I never thought I'd slip this hard.


I ignore myself like the middle class ignores the homeless.
     Of course I don't have two dollars; I don't even have the time.
                                        Sipping privilege out of Napoleon bottles,
                              Slipping privilege into Styrofoam;
      Dreaming of recycling.


Apathy is defined as a lack of interest;
                                         Empathy is defined as normalcy.


Apathy is running down train tracks until shoes fly off,
            burying yourself in rebar and mumbling the words to prayers.    

                                                                                    Your parents taught you well.

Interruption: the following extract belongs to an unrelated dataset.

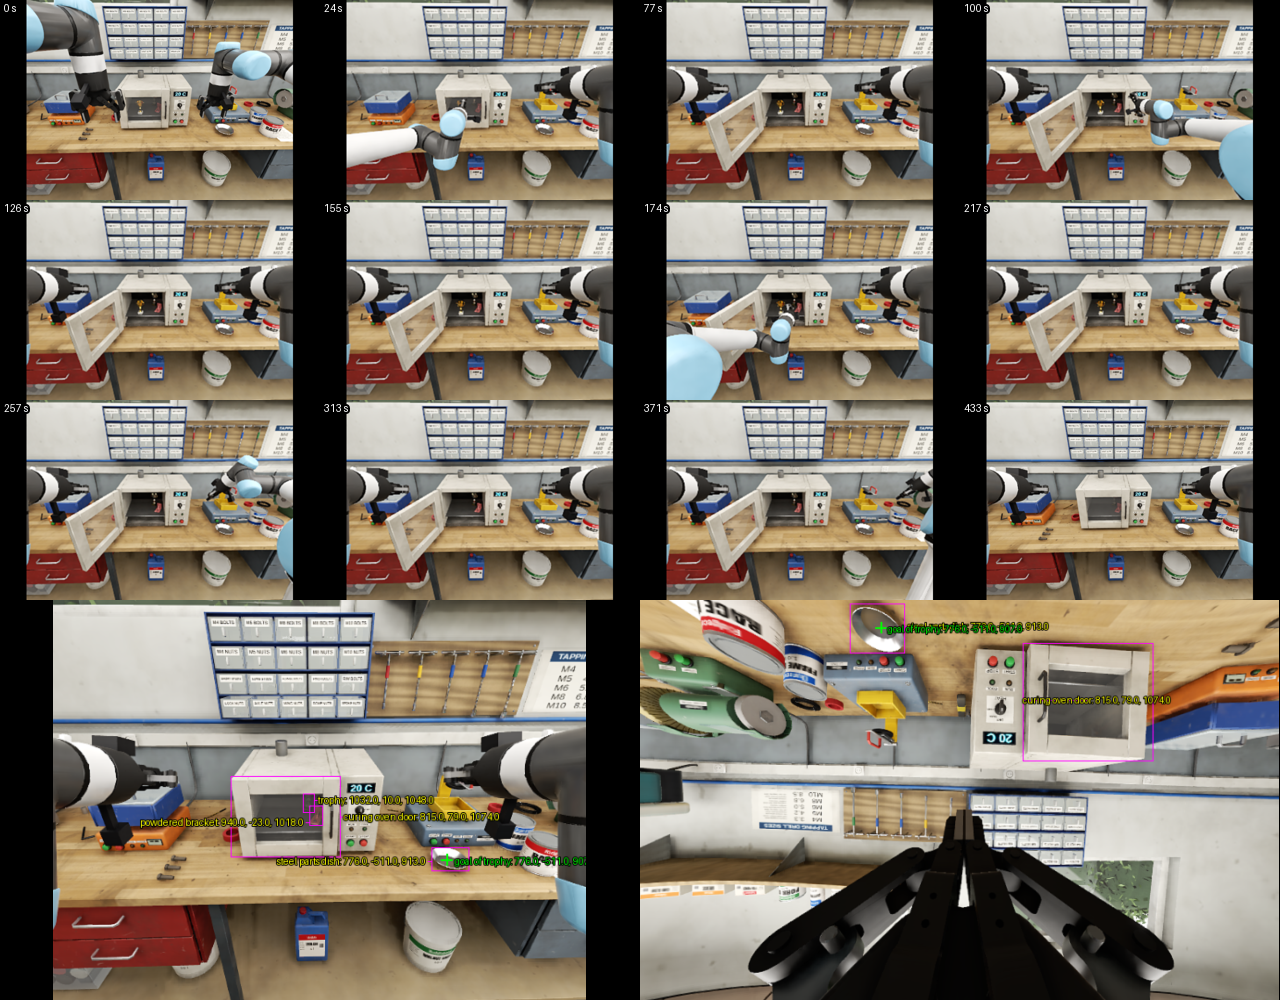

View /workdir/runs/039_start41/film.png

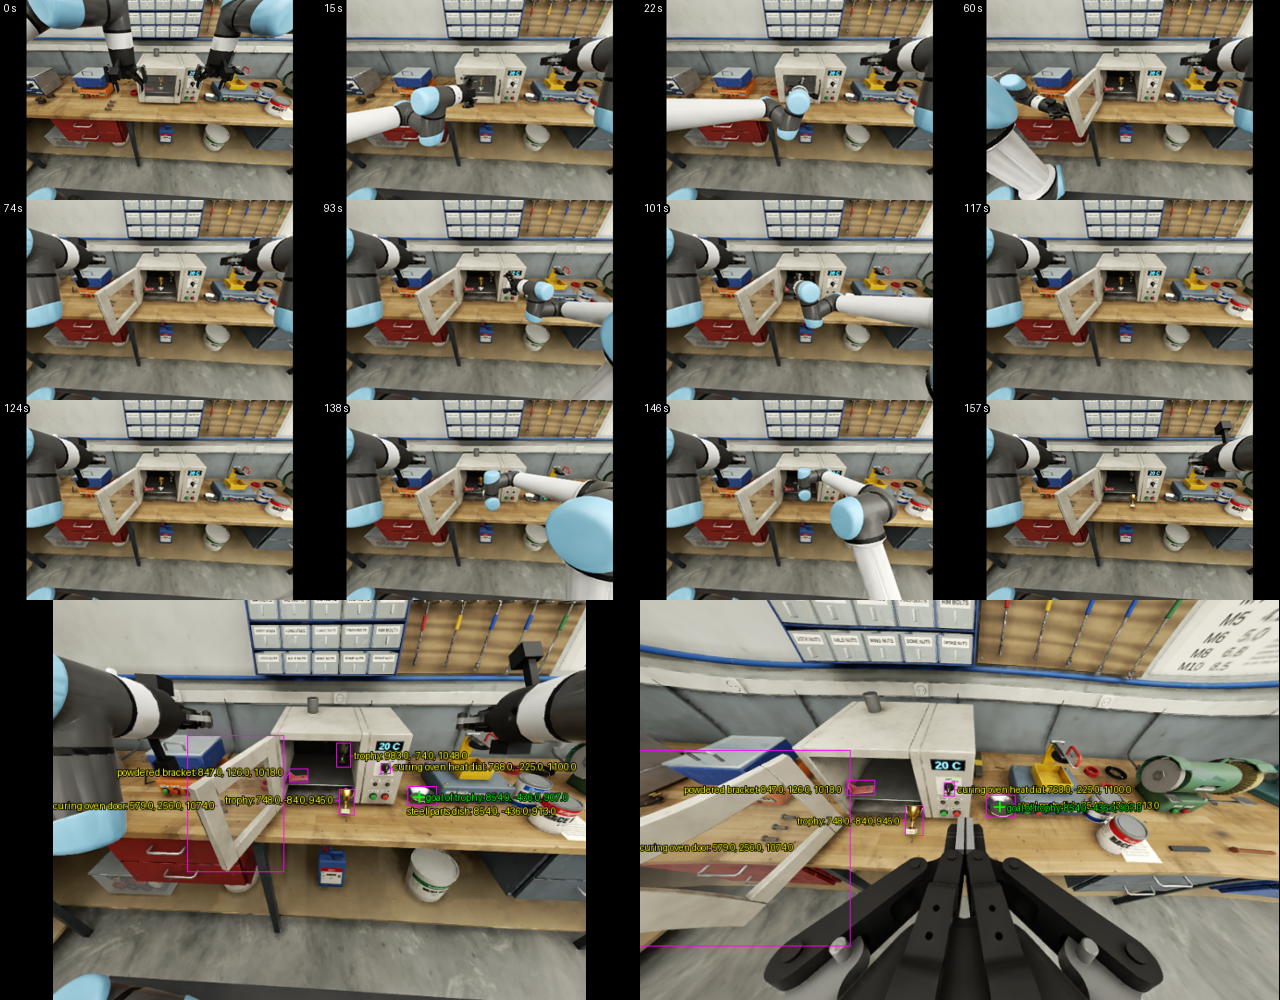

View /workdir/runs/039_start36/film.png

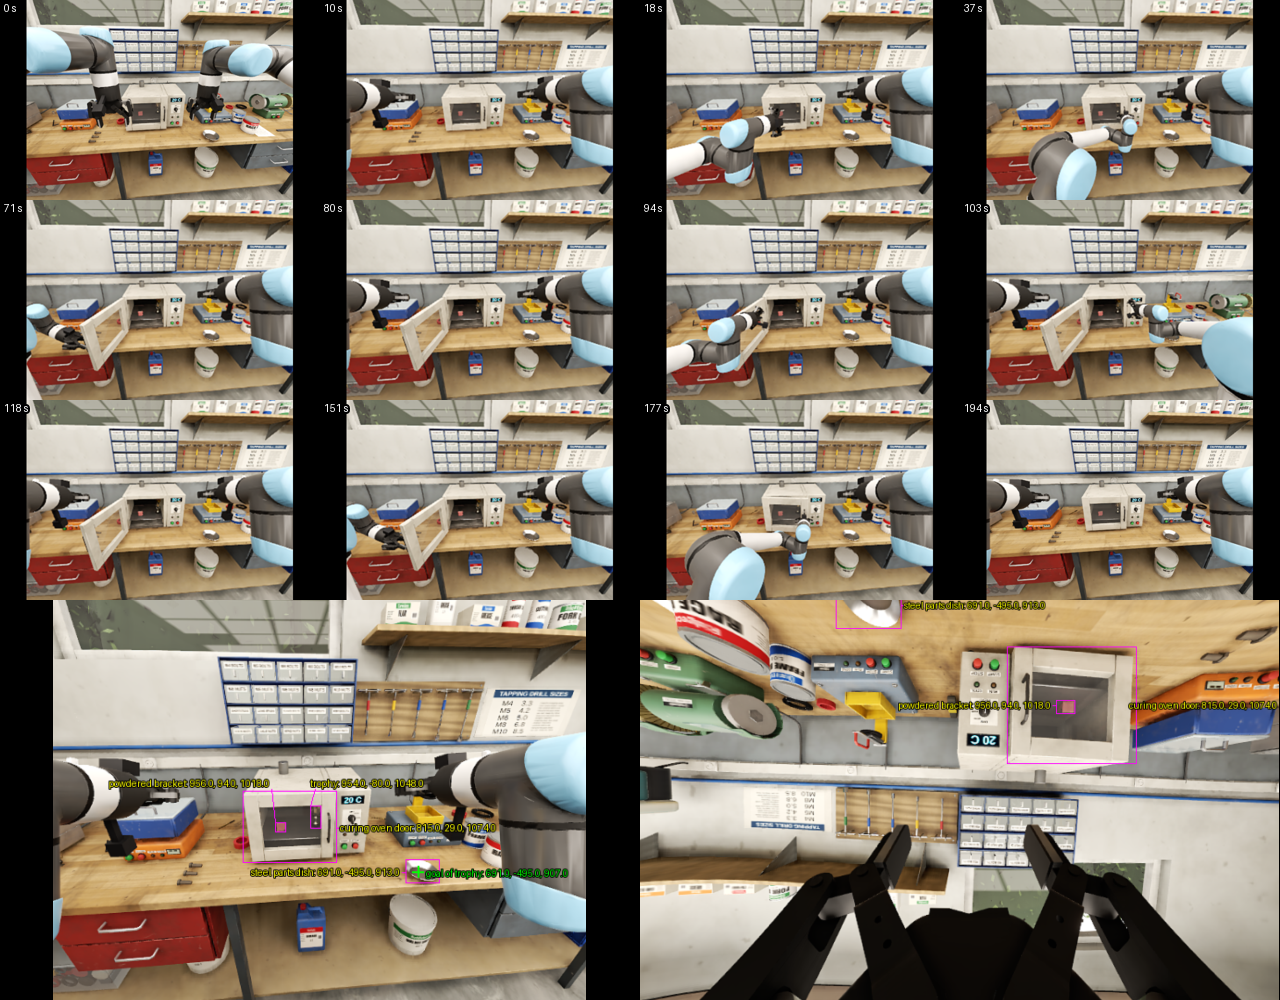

The same parents ignore the homeless; now used to their privilege.
                               they're the ones that chased the chasers away.


If Nihilism is learned behavior, whose to say God isn't?
     Scrambling to find order in the thoughts our memories give us,
ping even,
suiciding our identities to make room for the words written on pages more outdated than patriarchy.
                                        sounds familiar;
         nostalgia kicks in harder than the cigarettes we smoke to forget we're smoking.
It's easier than it looks, just a little rough on the lumps that build in throats.


By sheer force of will you take the steps to the funeral.
     Like the cigarettes: you kick,
                    but your parents force you out, and again like the cigarettes:
your whines burns out.
                                                       Cursing yourself for being just late enough to see the casket close;
                                   you'll thank yourself eventually.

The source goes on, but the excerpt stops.